Bulldog baby turned one year old in December. Now that he can eat just about anything we eat, he has been getting to try more foods lately, including this Thai Chicken Curry. He really digs it, especially the MaiFun rice noodles. This curry is not particularly spicy, which makes it great for kids.

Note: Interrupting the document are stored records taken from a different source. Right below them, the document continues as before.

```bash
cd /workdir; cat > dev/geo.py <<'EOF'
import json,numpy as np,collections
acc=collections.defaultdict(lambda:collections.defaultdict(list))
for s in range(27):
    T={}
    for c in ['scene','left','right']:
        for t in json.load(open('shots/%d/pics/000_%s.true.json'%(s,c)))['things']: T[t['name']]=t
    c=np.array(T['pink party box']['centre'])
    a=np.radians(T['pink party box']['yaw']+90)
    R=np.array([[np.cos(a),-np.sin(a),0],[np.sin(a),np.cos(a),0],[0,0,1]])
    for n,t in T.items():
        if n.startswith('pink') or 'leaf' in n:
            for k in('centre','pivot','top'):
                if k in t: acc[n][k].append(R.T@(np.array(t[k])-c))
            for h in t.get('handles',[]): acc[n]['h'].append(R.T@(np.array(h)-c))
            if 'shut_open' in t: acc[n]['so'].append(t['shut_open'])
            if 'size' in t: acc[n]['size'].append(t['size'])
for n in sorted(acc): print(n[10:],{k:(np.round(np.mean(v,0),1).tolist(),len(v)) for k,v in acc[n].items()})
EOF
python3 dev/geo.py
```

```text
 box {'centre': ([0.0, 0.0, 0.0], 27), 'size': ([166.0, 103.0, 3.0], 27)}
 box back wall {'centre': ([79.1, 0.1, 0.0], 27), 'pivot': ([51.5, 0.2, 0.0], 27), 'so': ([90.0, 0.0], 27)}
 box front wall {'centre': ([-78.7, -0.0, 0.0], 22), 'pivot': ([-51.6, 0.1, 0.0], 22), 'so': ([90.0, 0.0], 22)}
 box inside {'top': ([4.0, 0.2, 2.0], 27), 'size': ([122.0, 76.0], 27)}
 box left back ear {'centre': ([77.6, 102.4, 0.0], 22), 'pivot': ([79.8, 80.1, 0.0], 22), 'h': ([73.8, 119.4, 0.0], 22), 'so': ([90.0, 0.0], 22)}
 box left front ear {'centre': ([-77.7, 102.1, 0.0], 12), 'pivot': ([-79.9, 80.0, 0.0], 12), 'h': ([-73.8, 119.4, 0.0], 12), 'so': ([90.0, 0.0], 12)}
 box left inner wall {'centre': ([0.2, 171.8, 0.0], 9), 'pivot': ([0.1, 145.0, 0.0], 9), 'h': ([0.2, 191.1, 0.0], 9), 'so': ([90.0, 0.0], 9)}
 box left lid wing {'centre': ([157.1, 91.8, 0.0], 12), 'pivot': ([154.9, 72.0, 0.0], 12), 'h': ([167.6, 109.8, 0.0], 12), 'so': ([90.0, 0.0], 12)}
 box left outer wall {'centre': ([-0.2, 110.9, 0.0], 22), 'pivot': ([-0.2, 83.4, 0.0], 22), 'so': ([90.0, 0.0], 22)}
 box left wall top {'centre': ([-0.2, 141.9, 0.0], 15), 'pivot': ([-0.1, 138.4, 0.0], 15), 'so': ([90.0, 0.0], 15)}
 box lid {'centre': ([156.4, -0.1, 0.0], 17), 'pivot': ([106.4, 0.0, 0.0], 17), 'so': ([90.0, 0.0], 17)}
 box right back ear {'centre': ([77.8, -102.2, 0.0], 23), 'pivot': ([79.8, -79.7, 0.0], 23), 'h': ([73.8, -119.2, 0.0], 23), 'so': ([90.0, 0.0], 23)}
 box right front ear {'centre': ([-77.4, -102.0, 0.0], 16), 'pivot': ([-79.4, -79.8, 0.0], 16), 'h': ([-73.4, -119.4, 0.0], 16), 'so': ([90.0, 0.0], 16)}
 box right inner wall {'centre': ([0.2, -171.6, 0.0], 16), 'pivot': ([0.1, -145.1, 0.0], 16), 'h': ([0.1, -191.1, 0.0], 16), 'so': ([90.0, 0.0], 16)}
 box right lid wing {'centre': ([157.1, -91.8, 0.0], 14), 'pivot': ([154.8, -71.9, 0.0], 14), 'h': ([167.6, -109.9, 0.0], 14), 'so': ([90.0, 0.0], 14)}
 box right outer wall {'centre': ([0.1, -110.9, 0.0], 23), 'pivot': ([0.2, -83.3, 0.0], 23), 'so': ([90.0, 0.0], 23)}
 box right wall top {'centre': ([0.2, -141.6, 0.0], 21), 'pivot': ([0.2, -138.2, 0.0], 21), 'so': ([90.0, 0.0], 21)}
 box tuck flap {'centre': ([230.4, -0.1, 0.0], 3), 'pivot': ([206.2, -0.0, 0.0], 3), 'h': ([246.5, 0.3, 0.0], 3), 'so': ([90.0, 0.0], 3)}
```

If you wanted to bump up the spice factor, you could double the curry paste.
Slow Cooker Thai Chicken Curry (from Feeding My Kid)
1 can coconut milk
1 Tbsp gluten free Thai red curry paste (I used Thai Kitchen brand)
1 tsp fresh grated ginger
1 lb. boneless skinless chicken breasts
2 red bell peppers, cut into 1 inch pieces
1 large onion, sliced
1 ½ cups baby carrots
1 cup frozen peas, thawed
1 package MaiFun style (angel hair) rice noodles
To a 6 quart slow cooker, add the peppers, onion and baby carrots. Lay chicken breast on top of vegetables. Mix together the coconut milk, curry paste, and ginger, and pour over chicken and vegetables. Cook for 5-6 hours on low, or 3-4 on high until chicken is cooked through. Add peas at end of cooking time to avoid losing their color. Prepare rice noodles according to package, and serve curry over noodles.